Abstract

Objective: Serum biomarkers are important for accurately predicting clinical outcomes in coronavirus disease 2019 (COVID-19) patients. Although previous studies showed that lymphopenia in patients is related to disease severity, it is unclear how other serum biomarkers improve the prognostic accuracy of lymphopenia. Changes in urea, and lactate dehydrogenase (LDH) were noted to have considerable predictive value in determining the severity of disease in COVID-19 patients. Therefore, the purpose of this study is to determine whether increases in urea, and LDH are linked to worse outcomes in COVID-19 patients and whether the urea/lymphocyte and LDH/lymphocyte ratios improve the prognostic accuracy of lymphopenia.
 Methods: The data of confirmed COVID-19 patients in our emergency department (ED) between March 2020, and January 2021, were analyzed retrospectively. The area under the curve (AUC) and logistic regression analysis were used to evaluate the discriminative power of the urea/lymphocyte and LDH/lymphocyte ratios in estimating 30-day mortality.
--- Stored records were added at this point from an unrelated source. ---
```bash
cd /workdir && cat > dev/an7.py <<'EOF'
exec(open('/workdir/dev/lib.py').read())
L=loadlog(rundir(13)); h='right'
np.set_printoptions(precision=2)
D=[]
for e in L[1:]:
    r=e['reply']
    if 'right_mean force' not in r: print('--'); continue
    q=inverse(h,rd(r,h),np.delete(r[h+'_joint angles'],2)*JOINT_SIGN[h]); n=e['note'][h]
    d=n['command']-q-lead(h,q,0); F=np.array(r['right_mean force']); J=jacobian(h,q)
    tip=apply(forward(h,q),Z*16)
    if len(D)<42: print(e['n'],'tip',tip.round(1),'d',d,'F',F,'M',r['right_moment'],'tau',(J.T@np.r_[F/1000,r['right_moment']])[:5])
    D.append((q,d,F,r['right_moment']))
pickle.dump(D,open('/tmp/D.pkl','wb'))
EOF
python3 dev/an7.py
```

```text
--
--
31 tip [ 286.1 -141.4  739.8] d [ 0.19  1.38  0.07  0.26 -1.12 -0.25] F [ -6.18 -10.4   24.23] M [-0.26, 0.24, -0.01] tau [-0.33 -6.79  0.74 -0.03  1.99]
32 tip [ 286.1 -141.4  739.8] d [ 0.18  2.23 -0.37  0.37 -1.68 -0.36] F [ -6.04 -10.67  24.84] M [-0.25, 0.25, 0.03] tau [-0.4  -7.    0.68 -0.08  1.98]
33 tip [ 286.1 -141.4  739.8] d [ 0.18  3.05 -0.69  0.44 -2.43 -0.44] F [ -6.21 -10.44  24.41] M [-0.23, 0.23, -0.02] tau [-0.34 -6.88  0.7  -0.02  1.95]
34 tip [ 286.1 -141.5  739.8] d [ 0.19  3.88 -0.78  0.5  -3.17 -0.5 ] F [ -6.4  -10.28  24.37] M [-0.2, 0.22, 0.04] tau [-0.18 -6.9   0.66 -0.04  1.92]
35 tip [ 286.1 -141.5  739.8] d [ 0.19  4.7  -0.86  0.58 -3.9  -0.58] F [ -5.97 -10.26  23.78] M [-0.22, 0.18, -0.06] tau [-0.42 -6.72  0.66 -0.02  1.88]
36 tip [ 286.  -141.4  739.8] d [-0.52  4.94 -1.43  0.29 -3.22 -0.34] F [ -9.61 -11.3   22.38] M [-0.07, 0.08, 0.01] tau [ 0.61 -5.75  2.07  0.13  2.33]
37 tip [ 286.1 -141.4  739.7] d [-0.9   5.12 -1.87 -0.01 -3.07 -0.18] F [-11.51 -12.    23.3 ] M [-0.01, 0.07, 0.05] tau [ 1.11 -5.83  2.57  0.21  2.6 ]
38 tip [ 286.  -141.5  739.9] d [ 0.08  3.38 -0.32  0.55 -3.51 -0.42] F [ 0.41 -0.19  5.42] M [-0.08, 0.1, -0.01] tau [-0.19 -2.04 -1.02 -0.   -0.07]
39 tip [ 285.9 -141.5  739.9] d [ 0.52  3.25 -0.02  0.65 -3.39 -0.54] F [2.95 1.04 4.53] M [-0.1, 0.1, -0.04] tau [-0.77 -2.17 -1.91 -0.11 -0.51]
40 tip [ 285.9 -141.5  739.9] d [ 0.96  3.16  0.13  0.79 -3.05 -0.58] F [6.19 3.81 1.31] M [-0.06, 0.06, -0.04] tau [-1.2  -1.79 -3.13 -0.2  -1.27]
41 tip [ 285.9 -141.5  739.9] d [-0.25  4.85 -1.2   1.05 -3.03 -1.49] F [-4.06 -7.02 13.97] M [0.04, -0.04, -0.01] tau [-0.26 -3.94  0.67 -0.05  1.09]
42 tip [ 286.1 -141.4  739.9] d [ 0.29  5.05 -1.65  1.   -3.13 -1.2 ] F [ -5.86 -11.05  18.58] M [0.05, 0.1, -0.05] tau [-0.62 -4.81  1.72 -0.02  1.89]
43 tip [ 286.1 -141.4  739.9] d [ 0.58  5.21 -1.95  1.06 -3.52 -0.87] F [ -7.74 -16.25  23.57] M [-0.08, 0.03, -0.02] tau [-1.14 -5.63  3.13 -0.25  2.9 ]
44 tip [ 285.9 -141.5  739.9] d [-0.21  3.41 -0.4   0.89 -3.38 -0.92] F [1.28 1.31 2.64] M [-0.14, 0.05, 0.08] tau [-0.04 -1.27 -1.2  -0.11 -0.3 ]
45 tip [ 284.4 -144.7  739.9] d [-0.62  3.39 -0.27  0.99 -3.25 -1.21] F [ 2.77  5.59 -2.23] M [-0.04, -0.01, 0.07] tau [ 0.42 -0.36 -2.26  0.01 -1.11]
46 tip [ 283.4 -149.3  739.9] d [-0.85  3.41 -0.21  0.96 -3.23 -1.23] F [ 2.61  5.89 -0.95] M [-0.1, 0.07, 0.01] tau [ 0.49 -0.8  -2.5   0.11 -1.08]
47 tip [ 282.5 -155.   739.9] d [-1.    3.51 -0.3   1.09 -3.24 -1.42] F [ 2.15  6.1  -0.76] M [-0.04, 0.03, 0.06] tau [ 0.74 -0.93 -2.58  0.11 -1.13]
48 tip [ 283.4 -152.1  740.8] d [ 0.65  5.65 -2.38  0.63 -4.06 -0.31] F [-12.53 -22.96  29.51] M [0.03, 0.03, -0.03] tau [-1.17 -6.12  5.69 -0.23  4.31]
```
 Results: The study included 795 confirmed COVID-19 patients admitted to the ED. Twenty-three patients (2.9%) died, and 772 (97.1%) survived in 30 days. The median age of the patients was 51. The number of males (n: 447, 56.2%) was higher than females (n: 348, 43.8%). The ratios of urea/lymphocyte and LDH/lymphocyte were significantly higher in non-survivors (median: 71.21 and 754.1, respectively) compared to survivors (median: 19.51 and 297.42, respectively) (P<0.001). The AUC for 30-day mortality for the urea/lymphocyte and LDH/lymphocyte ratios was 0.864 and 0.840, respectively. Multivariate logistic regression adjustment found the urea/lymphocyte ratio to be an independent and significant predictor of mortality (P=0.007). The optimum cut-off point for the urea/lymphocyte ratio was 28.07, which had a 91.3% sensitivity and a 68.6% specificity.
 Conclusion: The urea/lymphocyte and LDH/lymphocyte ratios are useful markers that can be evaluated independently to identify high-risk patients and predict the prognosis of COVID-19.